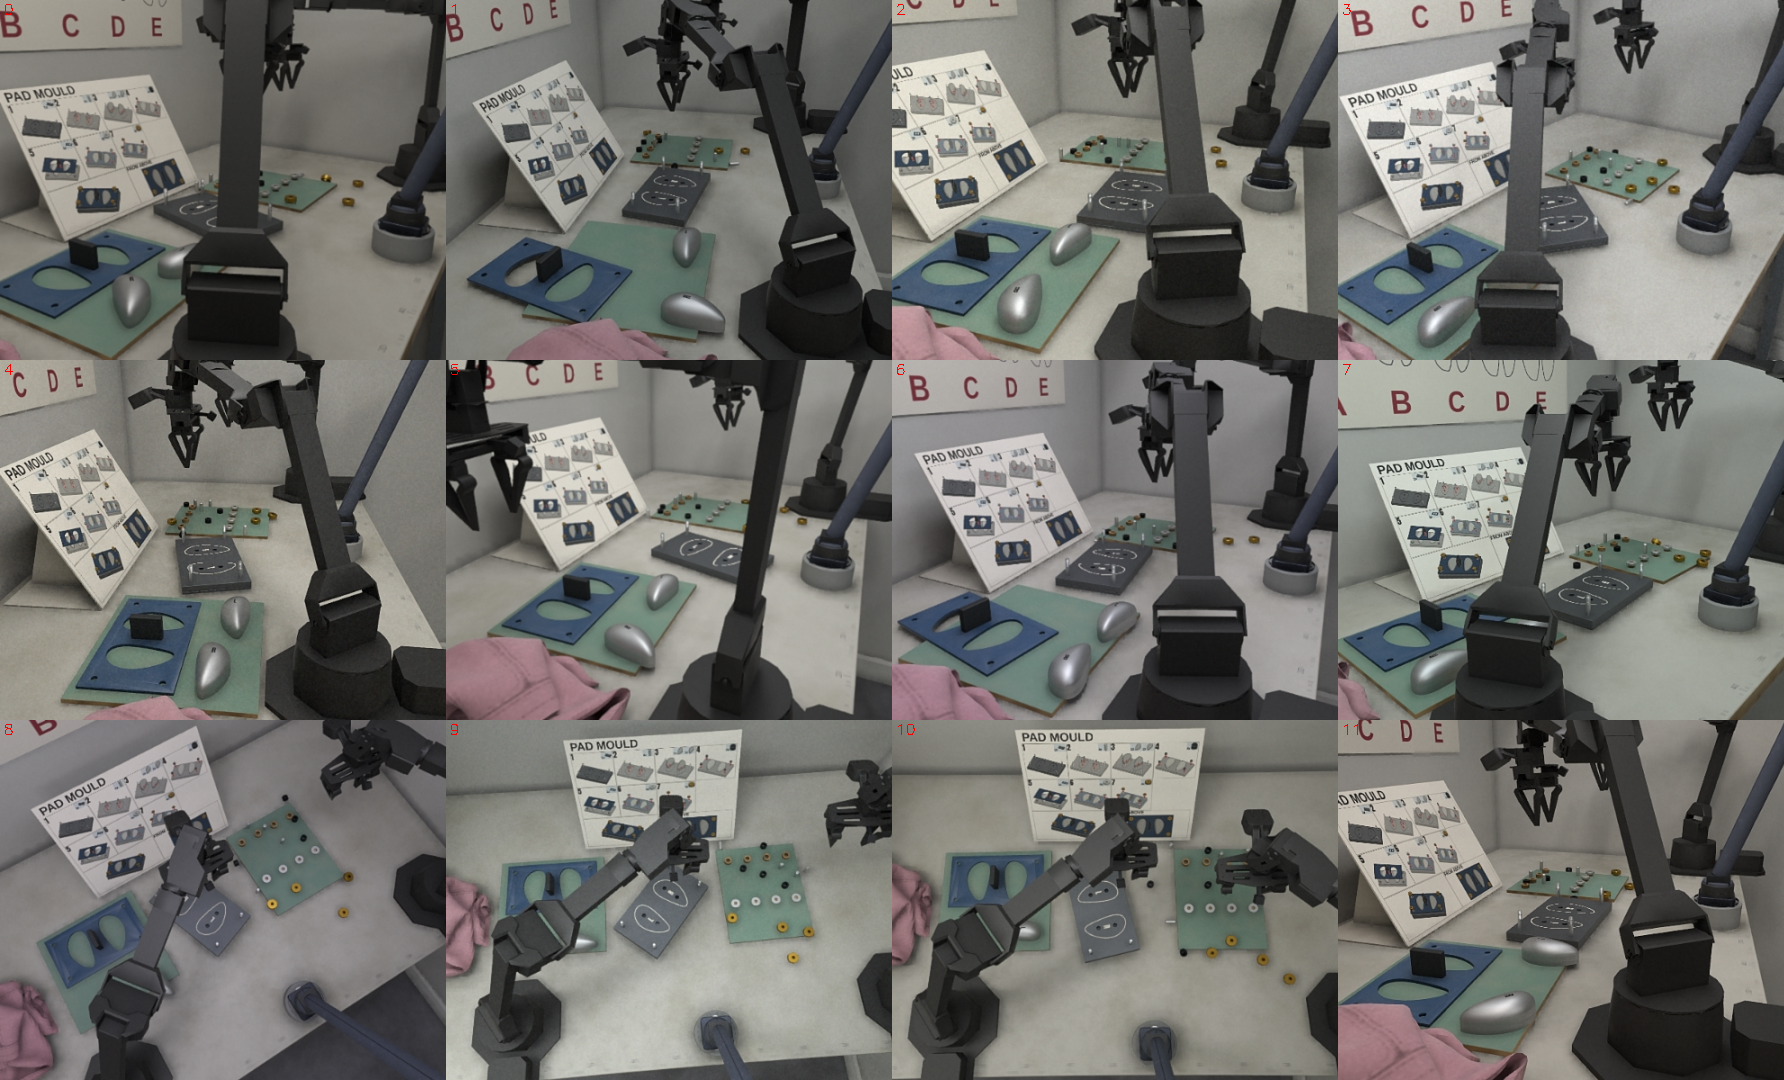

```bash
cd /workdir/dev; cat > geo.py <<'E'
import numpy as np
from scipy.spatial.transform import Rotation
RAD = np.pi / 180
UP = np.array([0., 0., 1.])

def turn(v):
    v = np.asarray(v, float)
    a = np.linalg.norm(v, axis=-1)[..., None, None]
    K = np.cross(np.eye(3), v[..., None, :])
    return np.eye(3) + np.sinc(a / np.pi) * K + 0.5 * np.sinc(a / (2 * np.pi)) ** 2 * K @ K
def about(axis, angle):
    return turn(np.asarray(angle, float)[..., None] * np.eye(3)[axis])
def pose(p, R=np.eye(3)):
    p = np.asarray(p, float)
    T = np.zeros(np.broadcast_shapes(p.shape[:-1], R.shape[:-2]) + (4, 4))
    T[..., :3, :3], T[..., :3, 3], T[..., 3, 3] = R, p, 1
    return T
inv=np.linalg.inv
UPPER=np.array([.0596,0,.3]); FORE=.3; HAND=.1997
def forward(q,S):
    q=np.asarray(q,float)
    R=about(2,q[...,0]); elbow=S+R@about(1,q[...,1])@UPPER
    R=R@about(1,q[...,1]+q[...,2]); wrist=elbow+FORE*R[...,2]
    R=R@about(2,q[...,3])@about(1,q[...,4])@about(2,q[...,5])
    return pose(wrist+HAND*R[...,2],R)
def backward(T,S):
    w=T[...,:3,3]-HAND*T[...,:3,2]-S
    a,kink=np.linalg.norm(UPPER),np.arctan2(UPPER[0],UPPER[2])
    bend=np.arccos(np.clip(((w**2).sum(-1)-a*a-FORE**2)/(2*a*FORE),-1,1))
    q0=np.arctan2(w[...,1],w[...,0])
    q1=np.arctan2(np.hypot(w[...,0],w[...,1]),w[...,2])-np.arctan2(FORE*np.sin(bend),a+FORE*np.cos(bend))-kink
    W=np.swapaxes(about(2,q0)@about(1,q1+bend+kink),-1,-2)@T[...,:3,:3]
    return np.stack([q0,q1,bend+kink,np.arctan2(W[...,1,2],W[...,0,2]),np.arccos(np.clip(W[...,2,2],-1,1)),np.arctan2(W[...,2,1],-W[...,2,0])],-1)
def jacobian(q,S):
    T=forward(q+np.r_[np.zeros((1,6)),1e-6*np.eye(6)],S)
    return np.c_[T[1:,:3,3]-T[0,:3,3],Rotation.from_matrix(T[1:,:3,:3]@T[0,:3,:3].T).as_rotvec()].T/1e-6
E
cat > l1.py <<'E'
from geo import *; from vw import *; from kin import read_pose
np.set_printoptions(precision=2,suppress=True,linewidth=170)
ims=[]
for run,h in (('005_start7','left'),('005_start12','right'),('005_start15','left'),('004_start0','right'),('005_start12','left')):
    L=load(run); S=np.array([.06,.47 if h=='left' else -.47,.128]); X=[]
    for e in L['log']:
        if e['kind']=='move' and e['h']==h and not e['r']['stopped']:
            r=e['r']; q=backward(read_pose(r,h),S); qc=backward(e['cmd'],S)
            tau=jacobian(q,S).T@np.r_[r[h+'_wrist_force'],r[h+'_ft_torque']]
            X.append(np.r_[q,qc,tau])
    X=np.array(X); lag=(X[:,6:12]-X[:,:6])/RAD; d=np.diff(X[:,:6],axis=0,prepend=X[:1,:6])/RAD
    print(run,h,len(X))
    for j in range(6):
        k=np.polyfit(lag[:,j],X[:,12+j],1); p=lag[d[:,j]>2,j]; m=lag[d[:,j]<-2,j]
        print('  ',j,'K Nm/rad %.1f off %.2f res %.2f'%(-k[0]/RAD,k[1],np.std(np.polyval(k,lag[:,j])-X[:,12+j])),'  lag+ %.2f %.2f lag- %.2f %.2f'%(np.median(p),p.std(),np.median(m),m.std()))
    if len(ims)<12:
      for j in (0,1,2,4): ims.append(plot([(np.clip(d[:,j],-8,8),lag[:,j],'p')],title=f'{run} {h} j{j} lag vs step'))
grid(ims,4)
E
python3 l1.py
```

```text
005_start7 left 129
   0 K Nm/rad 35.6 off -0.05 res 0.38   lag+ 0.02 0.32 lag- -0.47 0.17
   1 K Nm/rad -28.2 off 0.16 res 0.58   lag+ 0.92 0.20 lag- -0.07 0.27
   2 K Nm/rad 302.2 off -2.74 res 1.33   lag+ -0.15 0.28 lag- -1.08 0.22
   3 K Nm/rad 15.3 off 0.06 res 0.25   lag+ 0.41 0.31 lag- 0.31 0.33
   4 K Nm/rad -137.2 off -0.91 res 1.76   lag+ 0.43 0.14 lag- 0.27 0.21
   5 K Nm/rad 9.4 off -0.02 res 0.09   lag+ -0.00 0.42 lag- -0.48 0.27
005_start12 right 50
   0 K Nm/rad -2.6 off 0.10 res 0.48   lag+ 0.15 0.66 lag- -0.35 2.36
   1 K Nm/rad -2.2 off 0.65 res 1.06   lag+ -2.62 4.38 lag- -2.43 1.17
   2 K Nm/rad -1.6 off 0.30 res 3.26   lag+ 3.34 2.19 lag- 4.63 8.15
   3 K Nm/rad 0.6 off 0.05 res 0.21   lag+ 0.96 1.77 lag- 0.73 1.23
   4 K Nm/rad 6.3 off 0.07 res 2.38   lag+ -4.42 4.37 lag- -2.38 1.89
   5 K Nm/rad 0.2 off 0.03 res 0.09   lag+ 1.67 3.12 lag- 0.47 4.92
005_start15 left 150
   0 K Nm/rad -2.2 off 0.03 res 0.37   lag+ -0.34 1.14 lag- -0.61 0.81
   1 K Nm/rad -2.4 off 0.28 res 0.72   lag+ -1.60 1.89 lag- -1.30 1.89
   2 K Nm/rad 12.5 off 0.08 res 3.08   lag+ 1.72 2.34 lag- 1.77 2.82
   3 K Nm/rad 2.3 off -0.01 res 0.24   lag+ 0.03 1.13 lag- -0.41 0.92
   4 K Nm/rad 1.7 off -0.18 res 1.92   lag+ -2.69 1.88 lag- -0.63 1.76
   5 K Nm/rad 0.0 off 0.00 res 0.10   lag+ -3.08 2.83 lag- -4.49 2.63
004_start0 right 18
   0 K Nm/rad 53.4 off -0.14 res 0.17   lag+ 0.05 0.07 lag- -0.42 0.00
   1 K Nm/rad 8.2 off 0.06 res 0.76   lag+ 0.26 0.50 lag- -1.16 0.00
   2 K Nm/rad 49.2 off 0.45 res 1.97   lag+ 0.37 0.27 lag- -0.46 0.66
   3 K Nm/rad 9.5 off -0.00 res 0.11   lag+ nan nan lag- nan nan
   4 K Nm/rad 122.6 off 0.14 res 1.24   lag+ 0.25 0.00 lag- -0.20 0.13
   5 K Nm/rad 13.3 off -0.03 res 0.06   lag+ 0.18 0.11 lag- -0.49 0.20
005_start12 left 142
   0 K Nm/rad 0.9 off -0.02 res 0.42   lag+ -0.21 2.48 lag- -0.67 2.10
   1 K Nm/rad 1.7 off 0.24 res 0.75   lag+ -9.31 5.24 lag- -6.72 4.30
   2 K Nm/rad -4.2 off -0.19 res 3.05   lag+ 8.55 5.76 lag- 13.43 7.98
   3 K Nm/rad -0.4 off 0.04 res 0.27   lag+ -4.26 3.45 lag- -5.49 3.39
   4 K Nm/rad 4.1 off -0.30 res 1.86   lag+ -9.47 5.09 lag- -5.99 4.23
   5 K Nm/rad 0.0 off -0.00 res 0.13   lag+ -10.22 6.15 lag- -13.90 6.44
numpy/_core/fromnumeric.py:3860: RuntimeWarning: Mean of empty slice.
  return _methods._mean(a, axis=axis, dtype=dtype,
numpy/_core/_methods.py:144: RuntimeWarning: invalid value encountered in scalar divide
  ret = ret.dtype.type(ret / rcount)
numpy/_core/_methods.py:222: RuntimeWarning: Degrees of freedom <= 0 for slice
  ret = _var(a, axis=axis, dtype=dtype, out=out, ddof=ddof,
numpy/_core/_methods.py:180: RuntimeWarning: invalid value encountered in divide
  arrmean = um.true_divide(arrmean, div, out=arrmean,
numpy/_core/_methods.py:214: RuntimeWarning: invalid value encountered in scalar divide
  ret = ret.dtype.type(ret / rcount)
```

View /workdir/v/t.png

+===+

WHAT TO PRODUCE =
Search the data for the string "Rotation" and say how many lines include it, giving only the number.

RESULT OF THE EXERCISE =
2